Je reviens à la réalité au moment où des éclats de rire fusent depuis les escaliers. Exerçant une ferme pression sur sa poitrine, je le repousse. Nous haletons tous les deux pour respirer, et j’envoie un regard paniqué par-dessus son épaule. Quelqu’un — un groupe entier — vient vers nous par les escaliers.
« Il y’a un problème princesse ? », demande-t-il, en rivant son regard sur mes lèvres.
« Il n’est pas question que je sois vu avec toi de la sorte », je lance, retirant ma main de sa chemise, enfin de ce qu’il en reste.
« Euh si toutes tes craintes se résument à cela, je crois avoir une mesure palliative. Tu devrais vraiment être plus vocale pour ce genre de choses. » Il sort quelque chose de sa poche et me guide au fond du couloir à droite. Il fait glisser sa carte magnétique sur la porte, l’ouvre en la poussant, et je disparais à l’intérieur avant que quelqu’un ait pu atteindre le palier. Alors que Everett prend son temps pour entrer, je le tire à l’intérieur au moyen de sa chemise ruinée et ferme la porte derrière nous juste à temps.
Je relève mon regard vers son visage et sens mes lèvres tordues dans une grimace. « La quantité de plaisir que tu retires de ces jeux alarmantes et dépourvus de sens. »

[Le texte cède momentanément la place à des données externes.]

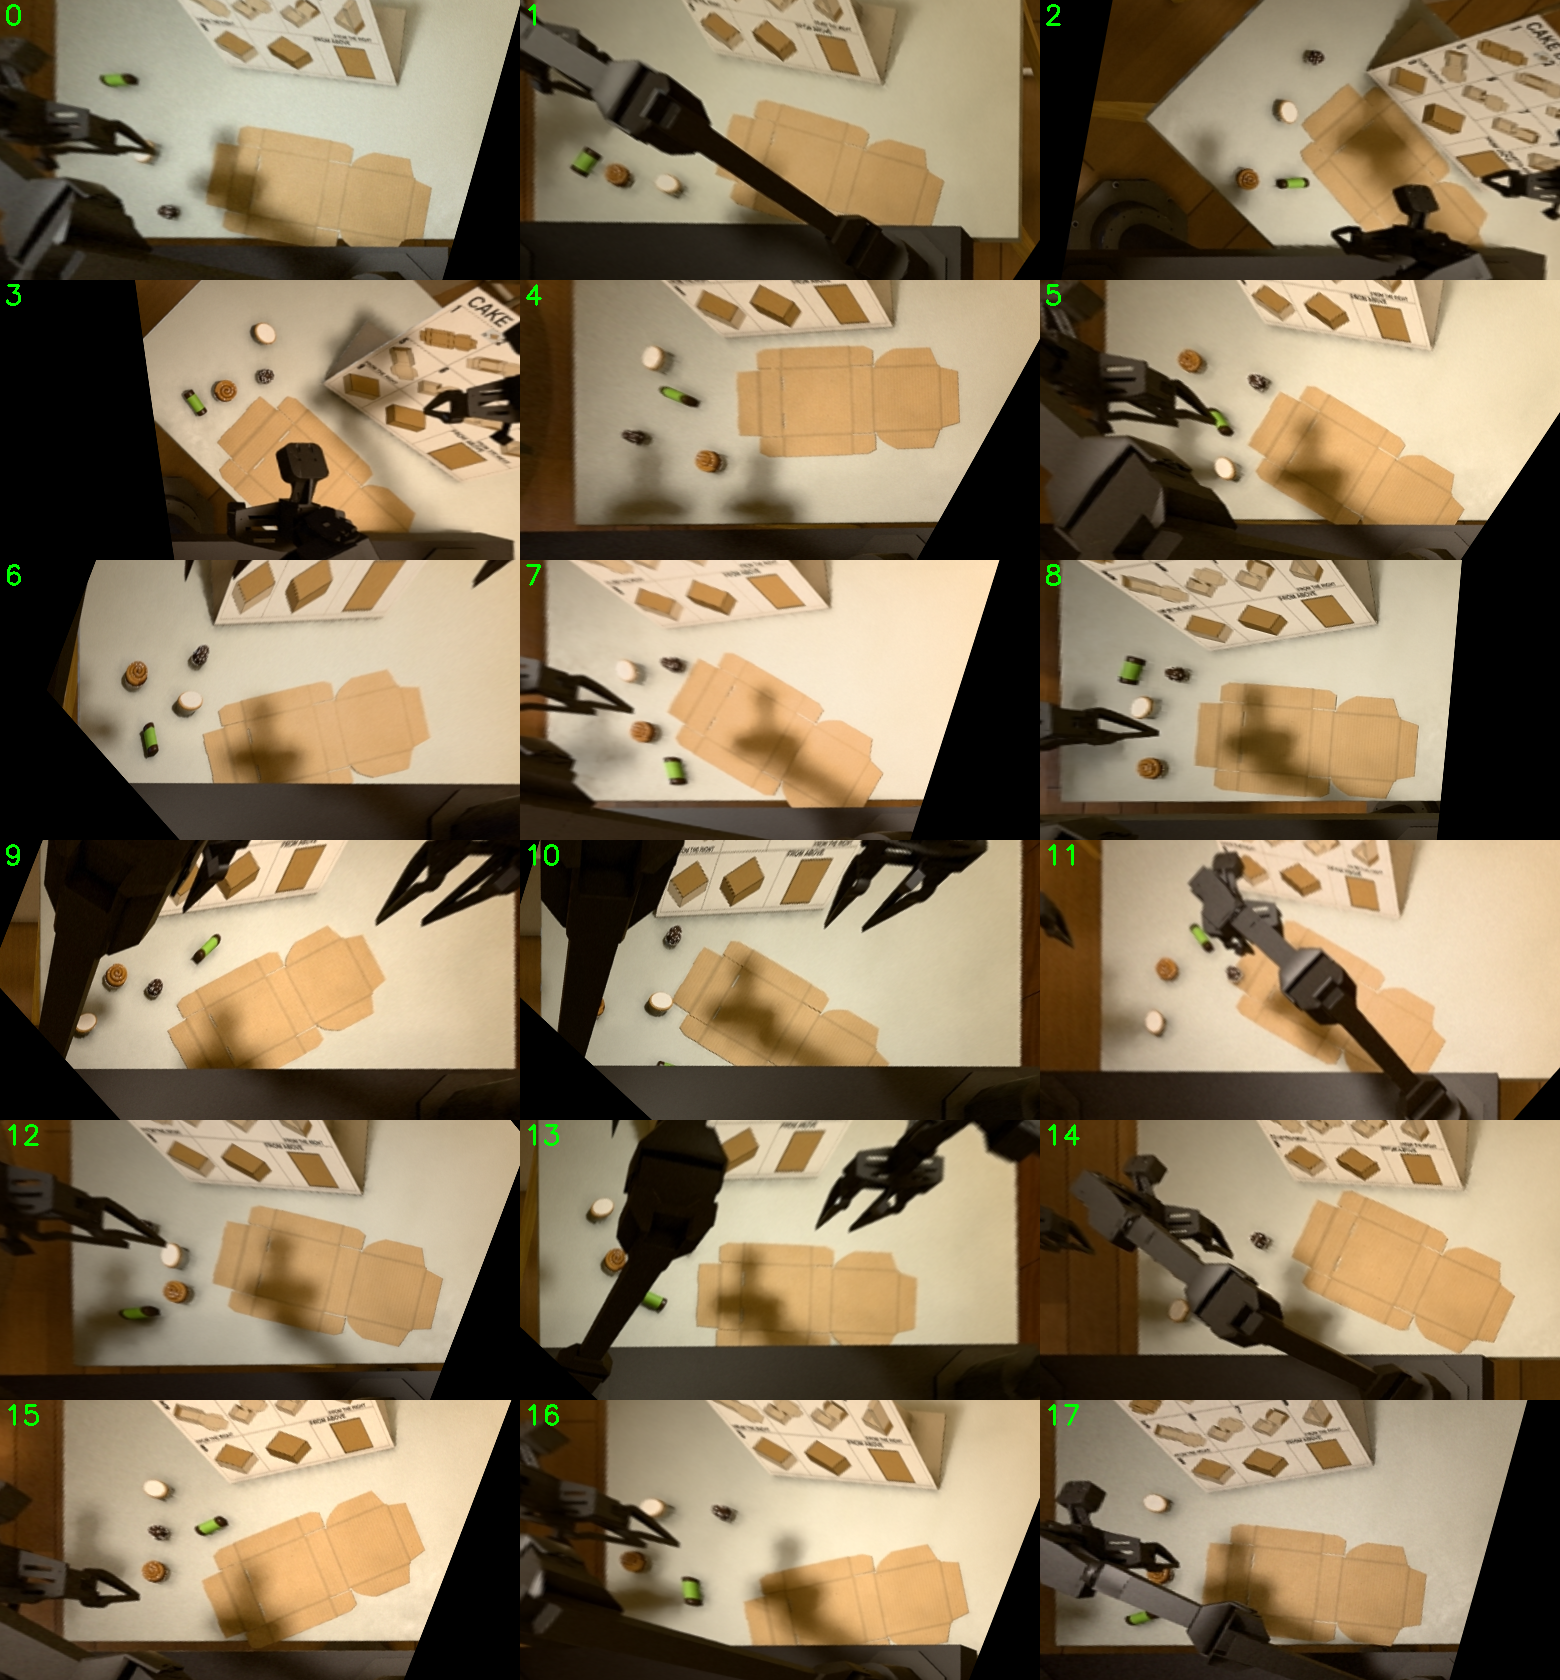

Il eut un mouvement désinvolte, tirant une main en direction de ses cheveux. « J’en sais rien, je pense que nous devrions prendre notre plaisir chaque fois que nous en aurons l’occasion. » Le regard éloquent dans ses yeux me donne un mouvement de recul. Indépendamment du fait qu’il m’ait déjà embrassée deux fois, même s’il me suit comme un caneton cinglé, même s’il fait fixé pour objectif dans la vie d’arracher chaque ficelle de la mienne, rien de tout cela ne semble vrai. La totalité du message qu’il tente de véhiculer avec ses yeux me donne une sensation de folie irréfutable.
« As-tu toute ta tête ? Tu as clairement dit que tu me méprisais, et c’est réciproque d’ailleurs. »
« Justement. »
Ce désir de mettre sa chemise en lambeaux me prend encore. Pas comme ça ! Oh, mon Dieu, c’est un tel merdier. « ça doit être fou le plaisir que tu tires en étant vague. »
« En te rendant folle, tu n’as pas idée du plaisir que j’en tire », corrige-t-il, s’éloignant de la porte et s’approchant de moi. Nous sommes calmes lorsque le groupe riant passe de l’autre côté, nous fixant l’un et l’autre dans le silence jusqu’à ce que deux portes s’ouvrent et se referment dans le couloir. L’insonorisation ici est relativement décente, mais je ne veux pas être prise par qui que ce soit en train de parler avec Everett Shwartz en privé. « Nous sommes en mesure de faire quelque chose face à cela. »
« Face à cela ? »
Il lui suffit d’un pas pour s’approcher à nouveau de moi, sa posture détendue, même si sa chemise est déchirée au milieu. « La frustration. Au niveau où ça en est maintenant on peut la trancher avec un couteau. »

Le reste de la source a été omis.